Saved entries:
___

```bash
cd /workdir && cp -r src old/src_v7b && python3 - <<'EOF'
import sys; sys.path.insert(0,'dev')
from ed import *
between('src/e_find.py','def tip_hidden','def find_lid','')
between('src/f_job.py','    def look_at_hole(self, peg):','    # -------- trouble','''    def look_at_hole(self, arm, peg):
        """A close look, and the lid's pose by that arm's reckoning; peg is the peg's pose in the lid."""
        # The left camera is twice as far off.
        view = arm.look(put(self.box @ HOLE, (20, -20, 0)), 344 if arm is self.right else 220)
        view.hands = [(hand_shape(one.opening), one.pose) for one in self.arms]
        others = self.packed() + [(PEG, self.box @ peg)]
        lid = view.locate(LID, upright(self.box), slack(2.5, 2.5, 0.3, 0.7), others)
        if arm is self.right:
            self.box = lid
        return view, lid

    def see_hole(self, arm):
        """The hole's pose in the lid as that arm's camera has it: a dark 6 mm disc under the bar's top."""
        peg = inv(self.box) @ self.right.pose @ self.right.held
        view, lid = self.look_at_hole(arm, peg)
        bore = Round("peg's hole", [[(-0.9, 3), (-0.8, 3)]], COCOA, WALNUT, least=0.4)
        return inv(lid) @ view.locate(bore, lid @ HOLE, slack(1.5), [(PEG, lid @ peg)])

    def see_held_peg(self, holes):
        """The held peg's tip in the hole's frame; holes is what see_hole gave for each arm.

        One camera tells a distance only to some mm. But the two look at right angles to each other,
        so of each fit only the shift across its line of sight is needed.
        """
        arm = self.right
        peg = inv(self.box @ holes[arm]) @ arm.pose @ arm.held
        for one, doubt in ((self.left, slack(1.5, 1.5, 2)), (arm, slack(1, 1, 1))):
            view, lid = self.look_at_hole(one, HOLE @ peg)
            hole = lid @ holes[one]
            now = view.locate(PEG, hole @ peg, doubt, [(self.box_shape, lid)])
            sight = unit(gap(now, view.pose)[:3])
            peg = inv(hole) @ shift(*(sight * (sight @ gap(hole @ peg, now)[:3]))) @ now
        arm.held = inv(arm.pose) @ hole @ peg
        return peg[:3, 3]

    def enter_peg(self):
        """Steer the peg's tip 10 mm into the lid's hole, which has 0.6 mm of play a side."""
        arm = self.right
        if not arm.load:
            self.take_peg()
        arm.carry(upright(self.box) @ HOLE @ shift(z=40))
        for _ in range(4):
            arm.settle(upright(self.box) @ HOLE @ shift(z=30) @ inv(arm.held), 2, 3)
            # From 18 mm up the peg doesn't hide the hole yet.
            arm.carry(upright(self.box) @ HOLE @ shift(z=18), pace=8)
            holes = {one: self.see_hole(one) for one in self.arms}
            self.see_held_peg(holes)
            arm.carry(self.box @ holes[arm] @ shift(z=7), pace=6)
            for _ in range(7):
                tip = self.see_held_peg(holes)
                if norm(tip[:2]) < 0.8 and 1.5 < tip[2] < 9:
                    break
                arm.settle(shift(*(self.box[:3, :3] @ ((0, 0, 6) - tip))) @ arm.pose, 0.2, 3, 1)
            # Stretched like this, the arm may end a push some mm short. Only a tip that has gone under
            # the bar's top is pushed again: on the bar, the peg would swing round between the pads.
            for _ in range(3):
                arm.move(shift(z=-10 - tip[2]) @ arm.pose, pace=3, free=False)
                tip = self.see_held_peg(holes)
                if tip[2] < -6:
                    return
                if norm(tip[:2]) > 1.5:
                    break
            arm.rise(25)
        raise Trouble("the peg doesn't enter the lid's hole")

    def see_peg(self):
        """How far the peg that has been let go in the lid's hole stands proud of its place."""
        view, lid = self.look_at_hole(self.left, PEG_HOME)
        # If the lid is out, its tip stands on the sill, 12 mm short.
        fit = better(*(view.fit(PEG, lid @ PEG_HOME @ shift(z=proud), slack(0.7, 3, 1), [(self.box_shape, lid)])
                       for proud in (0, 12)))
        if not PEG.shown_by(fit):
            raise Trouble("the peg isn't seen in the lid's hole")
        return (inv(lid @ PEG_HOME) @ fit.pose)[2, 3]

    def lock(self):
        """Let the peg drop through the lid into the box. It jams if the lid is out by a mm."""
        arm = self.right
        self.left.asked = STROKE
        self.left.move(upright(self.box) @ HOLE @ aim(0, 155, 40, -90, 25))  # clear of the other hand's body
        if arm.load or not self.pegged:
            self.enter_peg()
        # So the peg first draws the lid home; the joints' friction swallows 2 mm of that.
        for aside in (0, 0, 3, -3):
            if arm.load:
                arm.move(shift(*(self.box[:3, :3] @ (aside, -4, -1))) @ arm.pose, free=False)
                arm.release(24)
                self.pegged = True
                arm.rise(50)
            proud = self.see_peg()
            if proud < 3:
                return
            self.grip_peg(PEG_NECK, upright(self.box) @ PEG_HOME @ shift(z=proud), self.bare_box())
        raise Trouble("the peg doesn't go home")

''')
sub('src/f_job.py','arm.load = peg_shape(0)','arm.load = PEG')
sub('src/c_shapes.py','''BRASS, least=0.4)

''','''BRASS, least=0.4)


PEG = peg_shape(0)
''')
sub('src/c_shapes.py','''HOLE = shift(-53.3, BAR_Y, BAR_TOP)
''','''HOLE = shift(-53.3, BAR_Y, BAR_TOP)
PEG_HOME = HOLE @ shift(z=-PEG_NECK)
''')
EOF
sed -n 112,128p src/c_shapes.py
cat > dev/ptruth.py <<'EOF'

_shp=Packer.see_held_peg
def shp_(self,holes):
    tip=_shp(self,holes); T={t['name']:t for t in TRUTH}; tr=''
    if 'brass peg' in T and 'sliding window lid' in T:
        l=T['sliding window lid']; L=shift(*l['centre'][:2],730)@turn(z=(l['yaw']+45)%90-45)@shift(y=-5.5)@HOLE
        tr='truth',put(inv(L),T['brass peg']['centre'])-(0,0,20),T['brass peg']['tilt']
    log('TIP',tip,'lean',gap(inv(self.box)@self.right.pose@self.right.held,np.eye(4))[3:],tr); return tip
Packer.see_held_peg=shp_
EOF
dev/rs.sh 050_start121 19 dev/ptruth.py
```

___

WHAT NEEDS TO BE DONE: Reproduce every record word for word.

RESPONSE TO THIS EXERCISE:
```bash
cd /workdir && cp -r src old/src_v7b && python3 - <<'EOF'
import sys; sys.path.insert(0,'dev')
from ed import *
between('src/e_find.py','def tip_hidden','def find_lid','')
between('src/f_job.py','    def look_at_hole(self, peg):','    # -------- trouble','''    def look_at_hole(self, arm, peg):
        """A close look, and the lid's pose by that arm's reckoning; peg is the peg's pose in the lid."""
        # The left camera is twice as far off.
        view = arm.look(put(self.box @ HOLE, (20, -20, 0)), 344 if arm is self.right else 220)
        view.hands = [(hand_shape(one.opening), one.pose) for one in self.arms]
        others = self.packed() + [(PEG, self.box @ peg)]
        lid = view.locate(LID, upright(self.box), slack(2.5, 2.5, 0.3, 0.7), others)
        if arm is self.right:
            self.box = lid
        return view, lid

    def see_hole(self, arm):
        """The hole's pose in the lid as that arm's camera has it: a dark 6 mm disc under the bar's top."""
        peg = inv(self.box) @ self.right.pose @ self.right.held
        view, lid = self.look_at_hole(arm, peg)
        bore = Round("peg's hole", [[(-0.9, 3), (-0.8, 3)]], COCOA, WALNUT, least=0.4)
        return inv(lid) @ view.locate(bore, lid @ HOLE, slack(1.5), [(PEG, lid @ peg)])

    def see_held_peg(self, holes):
        """The held peg's tip in the hole's frame; holes is what see_hole gave for each arm.

        One camera tells a distance only to some mm. But the two look at right angles to each other,
        so of each fit only the shift across its line of sight is needed.
        """
        arm = self.right
        peg = inv(self.box @ holes[arm]) @ arm.pose @ arm.held
        for one, doubt in ((self.left, slack(1.5, 1.5, 2)), (arm, slack(1, 1, 1))):
            view, lid = self.look_at_hole(one, HOLE @ peg)
            hole = lid @ holes[one]
            now = view.locate(PEG, hole @ peg, doubt, [(self.box_shape, lid)])
            sight = unit(gap(now, view.pose)[:3])
            peg = inv(hole) @ shift(*(sight * (sight @ gap(hole @ peg, now)[:3]))) @ now
        arm.held = inv(arm.pose) @ hole @ peg
        return peg[:3, 3]

    def enter_peg(self):
        """Steer the peg's tip 10 mm into the lid's hole, which has 0.6 mm of play a side."""
        arm = self.right
        if not arm.load:
            self.take_peg()
        arm.carry(upright(self.box) @ HOLE @ shift(z=40))
        for _ in range(4):
            arm.settle(upright(self.box) @ HOLE @ shift(z=30) @ inv(arm.held), 2, 3)
            # From 18 mm up the peg doesn't hide the hole yet.
            arm.carry(upright(self.box) @ HOLE @ shift(z=18), pace=8)
            holes = {one: self.see_hole(one) for one in self.arms}
            self.see_held_peg(holes)
            arm.carry(self.box @ holes[arm] @ shift(z=7), pace=6)
            for _ in range(7):
                tip = self.see_held_peg(holes)
                if norm(tip[:2]) < 0.8 and 1.5 < tip[2] < 9:
                    break
                arm.settle(shift(*(self.box[:3, :3] @ ((0, 0, 6) - tip))) @ arm.pose, 0.2, 3, 1)
            # Stretched like this, the arm may end a push some mm short. Only a tip that has gone under
            # the bar's top is pushed again: on the bar, the peg would swing round between the pads.
            for _ in range(3):
                arm.move(shift(z=-10 - tip[2]) @ arm.pose, pace=3, free=False)
                tip = self.see_held_peg(holes)
                if tip[2] < -6:
                    return
                if norm(tip[:2]) > 1.5:
                    break
            arm.rise(25)
        raise Trouble("the peg doesn't enter the lid's hole")

    def see_peg(self):
        """How far the peg that has been let go in the lid's hole stands proud of its place."""
        view, lid = self.look_at_hole(self.left, PEG_HOME)
        # If the lid is out, its tip stands on the sill, 12 mm short.
        fit = better(*(view.fit(PEG, lid @ PEG_HOME @ shift(z=proud), slack(0.7, 3, 1), [(self.box_shape, lid)])
                       for proud in (0, 12)))
        if not PEG.shown_by(fit):
            raise Trouble("the peg isn't seen in the lid's hole")
        return (inv(lid @ PEG_HOME) @ fit.pose)[2, 3]

    def lock(self):
        """Let the peg drop through the lid into the box. It jams if the lid is out by a mm."""
        arm = self.right
        self.left.asked = STROKE
        self.left.move(upright(self.box) @ HOLE @ aim(0, 155, 40, -90, 25))  # clear of the other hand's body
        if arm.load or not self.pegged:
            self.enter_peg()
        # So the peg first draws the lid home; the joints' friction swallows 2 mm of that.
        for aside in (0, 0, 3, -3):
            if arm.load:
                arm.move(shift(*(self.box[:3, :3] @ (aside, -4, -1))) @ arm.pose, free=False)
                arm.release(24)
                self.pegged = True
                arm.rise(50)
            proud = self.see_peg()
            if proud < 3:
                return
            self.grip_peg(PEG_NECK, upright(self.box) @ PEG_HOME @ shift(z=proud), self.bare_box())
        raise Trouble("the peg doesn't go home")

''')
sub('src/f_job.py','arm.load = peg_shape(0)','arm.load = PEG')
sub('src/c_shapes.py','''BRASS, least=0.4)

''','''BRASS, least=0.4)


PEG = peg_shape(0)
''')
sub('src/c_shapes.py','''HOLE = shift(-53.3, BAR_Y, BAR_TOP)
''','''HOLE = shift(-53.3, BAR_Y, BAR_TOP)
PEG_HOME = HOLE @ shift(z=-PEG_NECK)
''')
EOF
sed -n 112,128p src/c_shapes.py
cat > dev/ptruth.py <<'EOF'

_shp=Packer.see_held_peg
def shp_(self,holes):
    tip=_shp(self,holes); T={t['name']:t for t in TRUTH}; tr=''
    if 'brass peg' in T and 'sliding window lid' in T:
        l=T['sliding window lid']; L=shift(*l['centre'][:2],730)@turn(z=(l['yaw']+45)%90-45)@shift(y=-5.5)@HOLE
        tr='truth',put(inv(L),T['brass peg']['centre'])-(0,0,20),T['brass peg']['tilt']
    log('TIP',tip,'lean',gap(inv(self.box)@self.right.pose@self.right.held,np.eye(4))[3:],tr); return tip
Packer.see_held_peg=shp_
EOF
dev/rs.sh 050_start121 19 dev/ptruth.py
```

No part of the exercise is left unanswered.